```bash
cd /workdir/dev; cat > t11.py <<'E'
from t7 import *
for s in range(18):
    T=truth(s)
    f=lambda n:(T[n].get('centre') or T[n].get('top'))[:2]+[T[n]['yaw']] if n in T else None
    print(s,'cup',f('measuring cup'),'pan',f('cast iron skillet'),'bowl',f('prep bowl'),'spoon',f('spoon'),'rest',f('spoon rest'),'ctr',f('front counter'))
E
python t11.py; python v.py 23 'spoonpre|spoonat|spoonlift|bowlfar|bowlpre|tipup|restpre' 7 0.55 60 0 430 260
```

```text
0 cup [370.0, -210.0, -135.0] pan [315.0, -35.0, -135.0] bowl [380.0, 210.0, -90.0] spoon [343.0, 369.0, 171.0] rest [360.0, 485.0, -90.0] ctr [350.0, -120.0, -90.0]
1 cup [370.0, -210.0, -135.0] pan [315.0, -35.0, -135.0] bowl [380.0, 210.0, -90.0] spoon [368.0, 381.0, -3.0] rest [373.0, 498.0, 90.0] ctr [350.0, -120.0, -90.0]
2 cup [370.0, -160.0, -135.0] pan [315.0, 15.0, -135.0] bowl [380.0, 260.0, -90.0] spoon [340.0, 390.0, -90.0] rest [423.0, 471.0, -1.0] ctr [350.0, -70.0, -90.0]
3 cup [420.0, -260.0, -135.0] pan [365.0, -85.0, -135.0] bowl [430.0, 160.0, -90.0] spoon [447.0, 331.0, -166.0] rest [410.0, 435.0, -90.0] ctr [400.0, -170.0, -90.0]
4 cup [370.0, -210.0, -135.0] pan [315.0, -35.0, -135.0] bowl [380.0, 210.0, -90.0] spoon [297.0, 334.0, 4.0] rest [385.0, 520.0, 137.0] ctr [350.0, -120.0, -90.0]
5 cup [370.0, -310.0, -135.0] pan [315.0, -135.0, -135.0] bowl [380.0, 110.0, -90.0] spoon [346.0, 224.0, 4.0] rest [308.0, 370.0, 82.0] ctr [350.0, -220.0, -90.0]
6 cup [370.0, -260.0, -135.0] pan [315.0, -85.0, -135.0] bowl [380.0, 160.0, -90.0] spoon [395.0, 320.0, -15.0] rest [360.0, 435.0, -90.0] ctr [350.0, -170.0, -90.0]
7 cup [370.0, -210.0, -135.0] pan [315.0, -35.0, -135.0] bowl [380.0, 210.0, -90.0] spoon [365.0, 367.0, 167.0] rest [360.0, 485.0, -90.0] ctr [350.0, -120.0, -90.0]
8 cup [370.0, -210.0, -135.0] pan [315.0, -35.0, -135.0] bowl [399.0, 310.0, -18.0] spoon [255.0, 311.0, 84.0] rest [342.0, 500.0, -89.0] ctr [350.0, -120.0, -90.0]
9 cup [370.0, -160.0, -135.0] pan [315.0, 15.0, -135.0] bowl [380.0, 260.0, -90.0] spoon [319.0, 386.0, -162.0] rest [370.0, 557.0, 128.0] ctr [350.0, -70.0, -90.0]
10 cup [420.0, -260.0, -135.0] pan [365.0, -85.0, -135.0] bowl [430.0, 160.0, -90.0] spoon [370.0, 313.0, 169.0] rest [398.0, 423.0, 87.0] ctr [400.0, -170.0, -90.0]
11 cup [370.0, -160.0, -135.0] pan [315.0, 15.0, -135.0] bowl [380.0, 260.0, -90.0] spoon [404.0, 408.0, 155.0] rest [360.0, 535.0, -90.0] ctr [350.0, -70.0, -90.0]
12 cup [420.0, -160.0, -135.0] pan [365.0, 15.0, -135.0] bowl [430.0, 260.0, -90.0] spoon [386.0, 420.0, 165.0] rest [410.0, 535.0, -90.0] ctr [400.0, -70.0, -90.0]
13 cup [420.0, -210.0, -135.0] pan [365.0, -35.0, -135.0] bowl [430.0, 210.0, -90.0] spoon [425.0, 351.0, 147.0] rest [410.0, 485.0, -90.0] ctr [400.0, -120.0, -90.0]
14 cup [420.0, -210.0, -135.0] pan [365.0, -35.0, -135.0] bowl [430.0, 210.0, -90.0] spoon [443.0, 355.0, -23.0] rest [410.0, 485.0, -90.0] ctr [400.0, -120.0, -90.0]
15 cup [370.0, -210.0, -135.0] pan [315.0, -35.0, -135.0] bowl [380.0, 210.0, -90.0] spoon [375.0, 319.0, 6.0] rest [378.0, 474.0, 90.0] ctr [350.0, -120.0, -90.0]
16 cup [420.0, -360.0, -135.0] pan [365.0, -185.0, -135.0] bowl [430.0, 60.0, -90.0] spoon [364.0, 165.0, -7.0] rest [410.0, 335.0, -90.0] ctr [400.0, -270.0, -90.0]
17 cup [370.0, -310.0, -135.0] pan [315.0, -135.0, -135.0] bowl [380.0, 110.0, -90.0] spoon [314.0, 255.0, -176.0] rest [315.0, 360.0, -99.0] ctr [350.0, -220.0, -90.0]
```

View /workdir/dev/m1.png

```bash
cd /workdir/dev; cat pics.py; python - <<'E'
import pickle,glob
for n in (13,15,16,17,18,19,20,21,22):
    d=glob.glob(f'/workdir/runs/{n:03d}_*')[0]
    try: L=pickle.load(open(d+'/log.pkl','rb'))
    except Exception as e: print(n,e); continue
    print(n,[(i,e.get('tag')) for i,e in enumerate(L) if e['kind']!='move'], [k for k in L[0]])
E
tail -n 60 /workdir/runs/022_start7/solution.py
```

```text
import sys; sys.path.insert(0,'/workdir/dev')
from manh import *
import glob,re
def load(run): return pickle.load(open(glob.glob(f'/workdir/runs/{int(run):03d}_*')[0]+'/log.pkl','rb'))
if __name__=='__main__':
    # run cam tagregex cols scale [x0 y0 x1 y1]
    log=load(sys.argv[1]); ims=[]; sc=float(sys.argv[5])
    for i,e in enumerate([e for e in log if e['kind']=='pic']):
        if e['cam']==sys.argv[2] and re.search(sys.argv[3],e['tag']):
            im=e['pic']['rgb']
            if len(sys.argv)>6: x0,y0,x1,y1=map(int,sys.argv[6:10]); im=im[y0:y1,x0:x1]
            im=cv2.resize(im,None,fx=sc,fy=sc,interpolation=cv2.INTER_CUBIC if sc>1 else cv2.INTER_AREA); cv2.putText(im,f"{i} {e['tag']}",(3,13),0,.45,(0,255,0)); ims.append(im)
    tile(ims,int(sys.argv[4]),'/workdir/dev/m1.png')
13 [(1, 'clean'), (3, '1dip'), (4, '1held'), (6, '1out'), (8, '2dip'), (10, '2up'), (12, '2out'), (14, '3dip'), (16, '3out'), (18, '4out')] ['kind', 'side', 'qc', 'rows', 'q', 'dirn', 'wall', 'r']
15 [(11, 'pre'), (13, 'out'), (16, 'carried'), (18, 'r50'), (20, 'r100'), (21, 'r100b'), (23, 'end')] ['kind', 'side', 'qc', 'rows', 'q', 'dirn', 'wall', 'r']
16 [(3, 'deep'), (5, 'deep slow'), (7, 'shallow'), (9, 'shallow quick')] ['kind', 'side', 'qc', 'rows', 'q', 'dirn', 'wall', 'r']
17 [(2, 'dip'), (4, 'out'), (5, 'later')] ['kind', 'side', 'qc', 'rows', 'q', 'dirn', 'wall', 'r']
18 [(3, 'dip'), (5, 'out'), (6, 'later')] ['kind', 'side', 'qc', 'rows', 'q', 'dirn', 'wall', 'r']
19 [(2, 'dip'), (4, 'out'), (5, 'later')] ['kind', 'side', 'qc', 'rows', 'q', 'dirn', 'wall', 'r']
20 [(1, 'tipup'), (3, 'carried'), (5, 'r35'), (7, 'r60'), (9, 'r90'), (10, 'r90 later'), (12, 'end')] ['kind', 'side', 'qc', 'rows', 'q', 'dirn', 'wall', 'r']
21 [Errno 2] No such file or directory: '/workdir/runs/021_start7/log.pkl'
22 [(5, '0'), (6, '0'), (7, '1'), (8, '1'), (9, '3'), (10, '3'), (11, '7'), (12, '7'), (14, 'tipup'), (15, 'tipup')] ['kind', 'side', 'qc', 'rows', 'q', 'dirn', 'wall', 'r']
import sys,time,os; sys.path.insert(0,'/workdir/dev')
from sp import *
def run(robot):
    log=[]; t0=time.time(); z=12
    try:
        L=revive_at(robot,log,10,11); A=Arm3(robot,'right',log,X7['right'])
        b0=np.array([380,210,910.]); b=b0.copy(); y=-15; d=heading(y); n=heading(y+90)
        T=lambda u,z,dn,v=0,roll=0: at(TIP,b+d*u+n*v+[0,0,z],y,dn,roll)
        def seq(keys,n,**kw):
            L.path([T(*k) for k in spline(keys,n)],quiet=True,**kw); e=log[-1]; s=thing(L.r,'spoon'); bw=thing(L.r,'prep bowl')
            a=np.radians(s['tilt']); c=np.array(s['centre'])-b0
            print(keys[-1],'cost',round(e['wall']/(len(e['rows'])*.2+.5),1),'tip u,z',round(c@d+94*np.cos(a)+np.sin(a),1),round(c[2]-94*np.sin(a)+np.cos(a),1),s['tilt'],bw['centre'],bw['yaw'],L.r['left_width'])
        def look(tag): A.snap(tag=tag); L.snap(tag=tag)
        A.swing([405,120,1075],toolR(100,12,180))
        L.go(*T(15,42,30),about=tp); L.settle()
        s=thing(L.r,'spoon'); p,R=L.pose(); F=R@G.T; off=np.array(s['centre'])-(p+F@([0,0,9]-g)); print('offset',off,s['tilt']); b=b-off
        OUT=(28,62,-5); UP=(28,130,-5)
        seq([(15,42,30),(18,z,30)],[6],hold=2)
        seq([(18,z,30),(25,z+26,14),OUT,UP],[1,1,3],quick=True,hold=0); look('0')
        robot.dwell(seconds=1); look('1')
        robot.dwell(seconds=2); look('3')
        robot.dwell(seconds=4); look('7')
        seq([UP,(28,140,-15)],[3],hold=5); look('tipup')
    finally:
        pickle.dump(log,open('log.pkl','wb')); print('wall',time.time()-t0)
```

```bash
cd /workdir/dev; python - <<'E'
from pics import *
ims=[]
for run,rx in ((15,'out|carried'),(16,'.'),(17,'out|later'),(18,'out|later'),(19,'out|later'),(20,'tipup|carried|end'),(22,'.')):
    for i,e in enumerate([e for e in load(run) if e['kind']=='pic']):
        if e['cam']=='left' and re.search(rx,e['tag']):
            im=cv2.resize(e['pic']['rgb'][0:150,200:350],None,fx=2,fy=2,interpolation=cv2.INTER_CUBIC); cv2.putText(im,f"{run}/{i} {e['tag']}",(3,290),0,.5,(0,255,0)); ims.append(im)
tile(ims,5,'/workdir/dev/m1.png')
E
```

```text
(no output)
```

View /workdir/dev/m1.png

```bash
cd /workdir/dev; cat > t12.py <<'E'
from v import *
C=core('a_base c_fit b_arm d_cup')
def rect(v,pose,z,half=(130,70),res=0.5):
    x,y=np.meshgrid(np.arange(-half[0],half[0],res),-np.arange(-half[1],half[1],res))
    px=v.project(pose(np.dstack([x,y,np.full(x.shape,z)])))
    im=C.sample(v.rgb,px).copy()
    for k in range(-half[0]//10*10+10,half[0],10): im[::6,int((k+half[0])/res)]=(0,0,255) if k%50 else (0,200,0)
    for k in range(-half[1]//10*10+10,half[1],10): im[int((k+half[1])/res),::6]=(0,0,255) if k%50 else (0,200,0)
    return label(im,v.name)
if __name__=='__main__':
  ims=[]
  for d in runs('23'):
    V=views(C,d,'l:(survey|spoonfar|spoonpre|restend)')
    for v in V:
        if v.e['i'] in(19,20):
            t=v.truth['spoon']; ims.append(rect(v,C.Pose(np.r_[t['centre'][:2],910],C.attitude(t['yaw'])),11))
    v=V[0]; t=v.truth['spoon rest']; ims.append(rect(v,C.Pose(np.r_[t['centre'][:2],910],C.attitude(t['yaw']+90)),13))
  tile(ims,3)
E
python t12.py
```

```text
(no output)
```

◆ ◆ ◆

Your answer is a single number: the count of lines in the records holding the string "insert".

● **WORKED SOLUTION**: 2